The Shutdown Fairness Act guarantees pay for essential federal employees and contractors required to work during a lapse in appropriations, effective retroactively to September 30, 2025.
Dusty Johnson
Representative
SD
The Shutdown Fairness Act ensures that federal employees and contractors deemed essential are automatically paid for the work they perform during a lapse in appropriations, starting in fiscal year 2026. This automatic funding mechanism from the Treasury covers standard pay and benefits for excepted employees until Congress passes a full-year budget. Once regular funding is enacted, these payments are charged against the agency's final appropriation.
The Shutdown Fairness Act is designed to fix one of the most frustrating side effects of government shutdowns: making essential federal workers and the contractors supporting them work without knowing when their next paycheck will arrive. Starting in fiscal year 2026, this bill sets up an automatic, mandatory funding stream to ensure these people get paid on time, even if Congress hasn't passed a budget.

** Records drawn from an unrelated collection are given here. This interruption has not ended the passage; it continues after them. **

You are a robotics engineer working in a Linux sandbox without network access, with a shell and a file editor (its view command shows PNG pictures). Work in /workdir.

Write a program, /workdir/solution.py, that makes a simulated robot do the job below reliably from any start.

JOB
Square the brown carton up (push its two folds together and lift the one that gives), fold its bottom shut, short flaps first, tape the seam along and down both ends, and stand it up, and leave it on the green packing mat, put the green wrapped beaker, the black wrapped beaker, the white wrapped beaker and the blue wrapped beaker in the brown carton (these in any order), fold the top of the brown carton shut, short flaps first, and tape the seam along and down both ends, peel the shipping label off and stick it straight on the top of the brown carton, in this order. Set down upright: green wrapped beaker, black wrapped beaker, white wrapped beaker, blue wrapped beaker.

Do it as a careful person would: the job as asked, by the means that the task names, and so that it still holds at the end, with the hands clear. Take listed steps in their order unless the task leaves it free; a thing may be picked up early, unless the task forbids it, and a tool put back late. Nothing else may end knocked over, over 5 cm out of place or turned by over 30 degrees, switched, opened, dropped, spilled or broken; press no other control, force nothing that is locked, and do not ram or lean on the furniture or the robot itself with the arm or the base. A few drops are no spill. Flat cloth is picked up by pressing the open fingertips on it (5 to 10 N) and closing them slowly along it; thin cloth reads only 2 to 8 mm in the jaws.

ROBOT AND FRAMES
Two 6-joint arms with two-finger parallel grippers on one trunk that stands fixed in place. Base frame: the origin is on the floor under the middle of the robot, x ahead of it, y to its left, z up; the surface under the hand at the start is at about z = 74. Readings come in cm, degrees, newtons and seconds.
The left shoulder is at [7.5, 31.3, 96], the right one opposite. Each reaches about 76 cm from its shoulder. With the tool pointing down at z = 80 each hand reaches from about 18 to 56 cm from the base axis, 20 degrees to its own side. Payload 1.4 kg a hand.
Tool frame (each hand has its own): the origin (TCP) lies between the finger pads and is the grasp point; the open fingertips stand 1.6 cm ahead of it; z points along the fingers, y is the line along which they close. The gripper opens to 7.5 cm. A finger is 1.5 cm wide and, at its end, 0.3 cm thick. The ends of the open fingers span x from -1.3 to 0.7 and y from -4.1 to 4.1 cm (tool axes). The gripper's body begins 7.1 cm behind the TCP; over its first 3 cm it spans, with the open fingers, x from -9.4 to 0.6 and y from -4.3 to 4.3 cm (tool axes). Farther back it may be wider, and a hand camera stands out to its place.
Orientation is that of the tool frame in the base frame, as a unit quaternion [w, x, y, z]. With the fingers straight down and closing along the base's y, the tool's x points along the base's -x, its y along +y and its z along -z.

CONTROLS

Under the current system, when a government shutdown (or a “lapse in appropriations”) hits, essential staff—like air traffic controllers, border patrol agents, and certain medical personnel—are designated as “excepted employees” and required to work. Historically, they have been forced to wait until the shutdown ends and Congress passes separate legislation to authorize their back pay, creating massive financial stress. This bill changes that by automatically requiring the Treasury Department to set aside the necessary funds to cover the standard pay, allowances, and benefits for these employees for the time they perform “excepted work” (SEC. 2).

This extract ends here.